The ensuing economic miracle turned Hong Kong into
a hypermodern global trade hub and
cosmopolitan jewel on the British Crown in the 20th century.
This economic success story is well known,
but the place’s environmental transformations have
only recently begun to attract academic attention.
In the case of literature,
the turn can be detected several decades earlier.
Beginning from the late 1970s, if not earlier,
local authors reflected on the way of life in
this multicultural urban environment with its blurred power structures and booming economy,
while at the same time contemplating the fate of its natural environment.
Dung Kai-cheung, Leung Ping-kwan,
and Xi Xi, for example,
poetically combined feelings of transience and
uncertainty with records of destroyed neighborhoods,
vanishing landscapes, and endangered species.
As they explore the changing meanings of the place,
their literary works intersect issues of postcolonial identity,
culture, community, and ecology.
Woman writer, Shih Shu-ch’ing,
too, focused on this intersection.
She wrote an epic Hong Kong trilogy with
a teenage immigrant girl as the main protagonist.
An innocent victim with no formal education,
the girl painfully learns to defend and assert
herself until she becomes a highly successful real estate developer.
In between, there is her abduction and sale to a Hong Kong brothel by a gang of bandits,
her rise as a courtesan, and support of her start-up business from an expat admirer.

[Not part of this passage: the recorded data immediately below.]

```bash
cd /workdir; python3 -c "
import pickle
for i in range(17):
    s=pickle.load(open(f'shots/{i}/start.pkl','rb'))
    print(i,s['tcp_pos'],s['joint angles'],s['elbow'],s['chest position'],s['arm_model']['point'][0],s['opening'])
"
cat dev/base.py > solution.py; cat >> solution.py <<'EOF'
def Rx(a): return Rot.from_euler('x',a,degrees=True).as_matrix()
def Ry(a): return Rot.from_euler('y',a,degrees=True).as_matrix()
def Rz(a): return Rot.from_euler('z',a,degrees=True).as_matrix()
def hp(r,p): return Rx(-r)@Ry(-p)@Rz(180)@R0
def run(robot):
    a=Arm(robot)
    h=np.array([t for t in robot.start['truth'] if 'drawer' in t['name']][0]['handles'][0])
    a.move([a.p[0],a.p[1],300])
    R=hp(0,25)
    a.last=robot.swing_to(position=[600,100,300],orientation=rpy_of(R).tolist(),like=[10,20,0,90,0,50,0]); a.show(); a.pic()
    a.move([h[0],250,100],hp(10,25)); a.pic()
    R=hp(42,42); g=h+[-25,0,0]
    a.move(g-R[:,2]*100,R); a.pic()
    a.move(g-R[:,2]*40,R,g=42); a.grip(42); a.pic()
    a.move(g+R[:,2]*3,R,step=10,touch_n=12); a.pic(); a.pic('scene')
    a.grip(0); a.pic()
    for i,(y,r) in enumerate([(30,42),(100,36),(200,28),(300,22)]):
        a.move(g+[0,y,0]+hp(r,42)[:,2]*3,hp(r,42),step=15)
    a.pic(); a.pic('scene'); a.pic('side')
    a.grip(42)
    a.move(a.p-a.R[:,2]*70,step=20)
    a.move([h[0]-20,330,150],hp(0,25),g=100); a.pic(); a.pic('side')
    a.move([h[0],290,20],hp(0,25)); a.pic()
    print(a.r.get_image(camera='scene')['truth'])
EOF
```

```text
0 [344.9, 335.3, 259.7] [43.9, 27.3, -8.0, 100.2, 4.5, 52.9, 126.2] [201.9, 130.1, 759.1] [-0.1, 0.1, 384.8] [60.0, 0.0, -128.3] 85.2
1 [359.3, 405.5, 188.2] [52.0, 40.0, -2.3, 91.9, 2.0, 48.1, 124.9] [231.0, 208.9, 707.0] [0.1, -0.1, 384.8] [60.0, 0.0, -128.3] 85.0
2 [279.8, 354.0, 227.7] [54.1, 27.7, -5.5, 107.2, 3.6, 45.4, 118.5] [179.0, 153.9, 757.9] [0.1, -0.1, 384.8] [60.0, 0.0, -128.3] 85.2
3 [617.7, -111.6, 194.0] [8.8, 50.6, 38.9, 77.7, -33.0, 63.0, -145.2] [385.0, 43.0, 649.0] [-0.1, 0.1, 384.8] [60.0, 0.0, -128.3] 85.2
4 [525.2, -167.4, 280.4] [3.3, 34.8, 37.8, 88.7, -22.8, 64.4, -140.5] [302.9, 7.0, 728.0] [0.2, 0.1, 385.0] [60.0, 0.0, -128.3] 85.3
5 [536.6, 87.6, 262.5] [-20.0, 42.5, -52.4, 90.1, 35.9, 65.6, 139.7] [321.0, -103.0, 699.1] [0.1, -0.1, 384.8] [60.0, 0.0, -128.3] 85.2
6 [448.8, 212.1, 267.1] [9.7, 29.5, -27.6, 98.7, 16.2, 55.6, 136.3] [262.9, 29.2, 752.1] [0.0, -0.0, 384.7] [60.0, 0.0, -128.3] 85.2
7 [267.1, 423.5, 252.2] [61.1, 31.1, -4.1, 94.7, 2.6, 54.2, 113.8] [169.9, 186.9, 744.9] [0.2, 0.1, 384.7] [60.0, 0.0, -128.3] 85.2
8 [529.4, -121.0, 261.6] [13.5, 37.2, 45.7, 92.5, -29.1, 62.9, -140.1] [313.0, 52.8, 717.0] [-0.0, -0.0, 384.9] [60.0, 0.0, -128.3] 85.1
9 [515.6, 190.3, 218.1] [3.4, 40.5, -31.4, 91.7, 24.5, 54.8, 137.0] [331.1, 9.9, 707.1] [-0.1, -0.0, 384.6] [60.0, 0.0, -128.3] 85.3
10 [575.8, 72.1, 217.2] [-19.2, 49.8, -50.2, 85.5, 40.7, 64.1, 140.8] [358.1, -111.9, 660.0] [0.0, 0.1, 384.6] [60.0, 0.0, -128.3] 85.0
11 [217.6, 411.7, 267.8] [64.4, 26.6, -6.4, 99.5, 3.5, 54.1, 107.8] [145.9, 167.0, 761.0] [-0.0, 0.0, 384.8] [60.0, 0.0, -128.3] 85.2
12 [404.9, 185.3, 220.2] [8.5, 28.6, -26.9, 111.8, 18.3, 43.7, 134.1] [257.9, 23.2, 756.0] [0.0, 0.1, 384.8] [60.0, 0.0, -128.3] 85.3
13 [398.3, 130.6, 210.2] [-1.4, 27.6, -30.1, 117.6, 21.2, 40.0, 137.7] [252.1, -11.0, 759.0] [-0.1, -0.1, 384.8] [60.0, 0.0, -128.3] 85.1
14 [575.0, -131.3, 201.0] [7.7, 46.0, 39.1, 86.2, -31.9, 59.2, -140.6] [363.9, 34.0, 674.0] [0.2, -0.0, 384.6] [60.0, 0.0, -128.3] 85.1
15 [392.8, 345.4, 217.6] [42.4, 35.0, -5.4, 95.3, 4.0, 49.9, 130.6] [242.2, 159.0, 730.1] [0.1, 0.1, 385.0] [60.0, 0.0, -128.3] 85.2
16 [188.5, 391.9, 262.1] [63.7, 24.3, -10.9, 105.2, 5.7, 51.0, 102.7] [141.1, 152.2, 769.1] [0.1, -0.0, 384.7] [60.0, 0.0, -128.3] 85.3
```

What is particularly interesting about Shih’s three-partite family saga, is
the carefully designed intersection of human and natural histories, wherein some of
the place’s endemic plants and animal species, such as the Jezebel butterfly and
the Hong Kong Bauhinia tree, function as symbolic markers
of a local patchwork identity beyond cultural politics.
Postcolonial narratives frequently borrow aspects of identity, place attachment,
conviviality, and integration from
widely known pre-modern stories, and weave them into
their modern tales loss, drifting, and disintegration.
The ongoing popularity of these tropes in postcolonial literature hints
at the fact that today’s corporate globalism exploits
postcolonial communities in ways that reproduce
the dismantled colonial power’s approach, albeit in a new legal and political framework.